Mrs. Holmes had humble beginnings in Richmond, Missouri, where she was born in 1859. Her family moved to the new mining camp at Park City, Utah, five years later. In 1884 she married the first of her four husbands, Albion B. Emery. He was an early speaker of the Utah House of Representatives and had nine holdings. At the time of his death in 1899, his mining stocks were declared worthless. Mrs. Emery refused to sell the stocks and parlayed her holdings into a huge fortune. She eventually owned an interest in every major mine in Utah. Because of her mining successes and her elegant arties she was given the title the “Silver Queen”.

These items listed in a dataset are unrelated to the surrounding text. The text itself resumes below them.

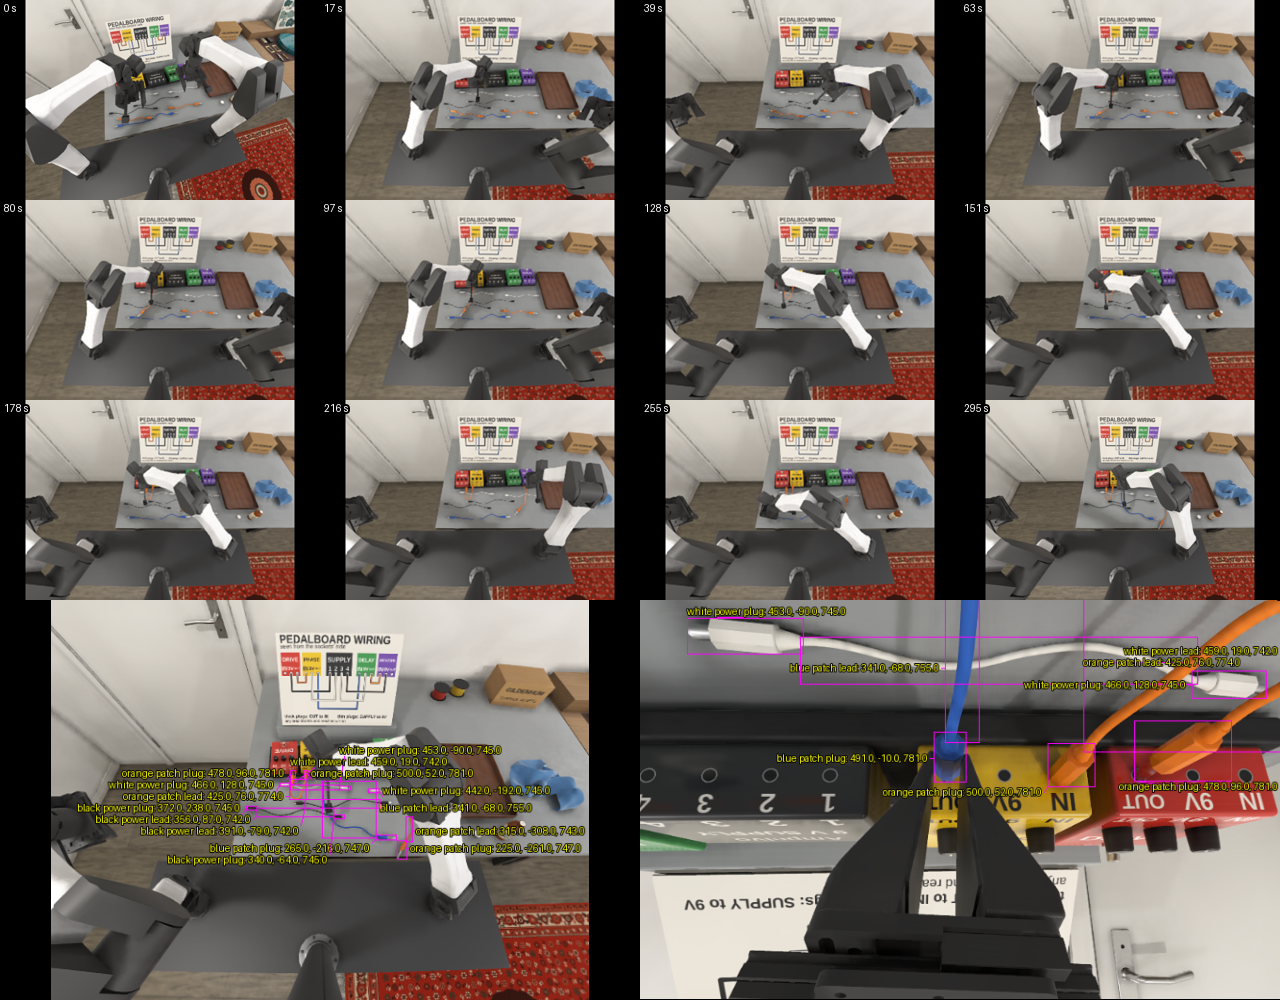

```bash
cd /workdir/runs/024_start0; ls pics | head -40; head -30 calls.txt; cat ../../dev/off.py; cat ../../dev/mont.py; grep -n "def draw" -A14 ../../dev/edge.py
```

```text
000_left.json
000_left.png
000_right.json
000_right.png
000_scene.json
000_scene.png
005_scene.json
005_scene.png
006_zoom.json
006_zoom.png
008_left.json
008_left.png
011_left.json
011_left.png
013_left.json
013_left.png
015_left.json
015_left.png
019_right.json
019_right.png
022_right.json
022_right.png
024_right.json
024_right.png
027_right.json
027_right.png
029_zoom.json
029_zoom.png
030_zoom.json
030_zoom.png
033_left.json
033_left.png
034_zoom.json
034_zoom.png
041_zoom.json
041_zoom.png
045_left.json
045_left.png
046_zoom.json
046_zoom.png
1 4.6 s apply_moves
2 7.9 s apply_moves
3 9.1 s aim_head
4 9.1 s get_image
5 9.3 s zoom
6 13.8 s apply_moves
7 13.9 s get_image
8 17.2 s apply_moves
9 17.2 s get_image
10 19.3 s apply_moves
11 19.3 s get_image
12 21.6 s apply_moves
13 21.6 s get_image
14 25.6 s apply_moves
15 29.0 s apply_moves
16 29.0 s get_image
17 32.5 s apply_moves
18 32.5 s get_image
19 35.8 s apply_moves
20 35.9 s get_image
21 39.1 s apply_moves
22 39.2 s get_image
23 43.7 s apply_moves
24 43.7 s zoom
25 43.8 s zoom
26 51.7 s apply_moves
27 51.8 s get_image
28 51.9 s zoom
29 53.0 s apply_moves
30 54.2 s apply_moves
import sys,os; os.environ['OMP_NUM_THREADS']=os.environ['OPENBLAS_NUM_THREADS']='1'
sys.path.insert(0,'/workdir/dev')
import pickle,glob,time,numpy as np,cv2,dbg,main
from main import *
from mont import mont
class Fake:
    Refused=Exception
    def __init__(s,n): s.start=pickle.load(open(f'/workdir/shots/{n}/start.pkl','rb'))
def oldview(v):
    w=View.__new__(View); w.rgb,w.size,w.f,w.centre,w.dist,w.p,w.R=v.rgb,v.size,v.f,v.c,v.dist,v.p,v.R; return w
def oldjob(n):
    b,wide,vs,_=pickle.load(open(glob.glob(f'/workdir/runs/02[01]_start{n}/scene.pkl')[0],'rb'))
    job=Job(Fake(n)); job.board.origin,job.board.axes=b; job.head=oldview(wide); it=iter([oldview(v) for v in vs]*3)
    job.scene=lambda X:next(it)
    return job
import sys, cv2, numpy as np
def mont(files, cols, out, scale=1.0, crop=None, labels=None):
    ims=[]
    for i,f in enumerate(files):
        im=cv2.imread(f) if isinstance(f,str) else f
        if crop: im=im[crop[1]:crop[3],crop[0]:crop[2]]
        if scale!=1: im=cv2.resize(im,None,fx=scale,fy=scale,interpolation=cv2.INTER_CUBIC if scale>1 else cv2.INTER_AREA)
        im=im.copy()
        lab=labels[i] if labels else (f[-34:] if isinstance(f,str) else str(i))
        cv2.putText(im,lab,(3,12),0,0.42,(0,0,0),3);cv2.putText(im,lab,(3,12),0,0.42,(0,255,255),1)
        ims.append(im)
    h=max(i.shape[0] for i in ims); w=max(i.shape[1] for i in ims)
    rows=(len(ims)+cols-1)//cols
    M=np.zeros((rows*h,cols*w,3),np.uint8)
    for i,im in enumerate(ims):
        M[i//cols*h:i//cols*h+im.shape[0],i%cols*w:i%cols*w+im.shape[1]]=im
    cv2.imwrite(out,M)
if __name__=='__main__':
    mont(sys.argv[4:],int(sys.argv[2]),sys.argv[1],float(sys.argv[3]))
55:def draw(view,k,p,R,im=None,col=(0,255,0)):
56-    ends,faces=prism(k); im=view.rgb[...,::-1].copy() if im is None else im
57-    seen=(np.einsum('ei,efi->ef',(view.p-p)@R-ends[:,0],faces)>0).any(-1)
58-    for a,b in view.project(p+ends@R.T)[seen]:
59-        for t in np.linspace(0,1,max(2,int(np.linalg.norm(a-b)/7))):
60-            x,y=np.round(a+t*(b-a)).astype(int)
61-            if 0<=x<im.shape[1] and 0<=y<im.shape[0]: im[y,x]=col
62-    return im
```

In 1900 she married Col. Edwin B. Holmes, a millionaire from Detroit. The couple lived at the Amelia Palace (now demolished) on South Temple Street in Salt Lake City, the former home of one of Brigham Young’s wives. The Holmes were leaders of Salt Lake Society and entertained lavishly at the Amelia Palace and in Washington, D.C. They traveled around the world many times and were received by Pope Leo, Queen Victoria and Russian royalty.

At Oakwood the Silver Queen built this house to serve as her summer residence. It is a large frame Victorian home with Eastlake Style decoration, the finest home of its era in Mill Creek. The frame construction is not common in Utah, and the 1904 date makes it a very, late example of Eastlake architecture, popular in the 1880’s. The architecture may represent a desire to be old-fashioned and “countrified”, or it may indicate the house was an attempt to emulate the earlier homes of wealthy eastern capitalists.

The estate is heavily wooded and had beautifully landscaped grounds. Over the creek and irrigation canals Mrs. Holmes built many small wood bridges. A small house built behind the main house produced electricity for Oakwood until about 1927 when the power company lines reached the Mill Creek area. The “power house” now sits in a corner of the Oakwood estate. Oakwood was the site of many of the summer tea parties, luncheons and other entertainments that made the Silver Queen famous.

In 1919, the Silver Queen gave Oakwood to her nephew, Harold B. Lamb. Mr. Lamb’s mother died in childbirth and Mrs. Holmes treated him as her own son. Harold Lamb was married to Grizelle Houston of Salt Lake City. The couple had three children, James, Susan, and Harold, Jr. Harold B. Lamb, Jr. was a self-trained landscape architect who received his early experience working on the grounds of Oakwood. He worked with the noted Utah architectural firm of Walter E. Ware and Alberto O. Treganza creating the gardens surrounding Salt Lake’s finest homes, as well as the Salt Lake Golf Course. In 1925, Mr. Lamb died suddenly and Oakwood was divided among Mrs. Lamb and her children.

By the mid-twentieth century, the Mill Creek area was no longer an isolated group of country homes, opening the third chapter in Oakwood’s history. Salt Lake’s growing economy pushed residential development far south down the Salt Lake Valley, and Mill Creek became a suburb of the city. Dr. Harold Lamb, Jr. and his brother now live in modern homes on the edge of the Oakwood estate. The house and tree-shaded grounds have been kept largely intact by Mrs. William 0’Conner, widow of Harold Lamb, Sr., who lived there till her death in 1978. The brothers plan to restore the old estate and rent it as a single family residence.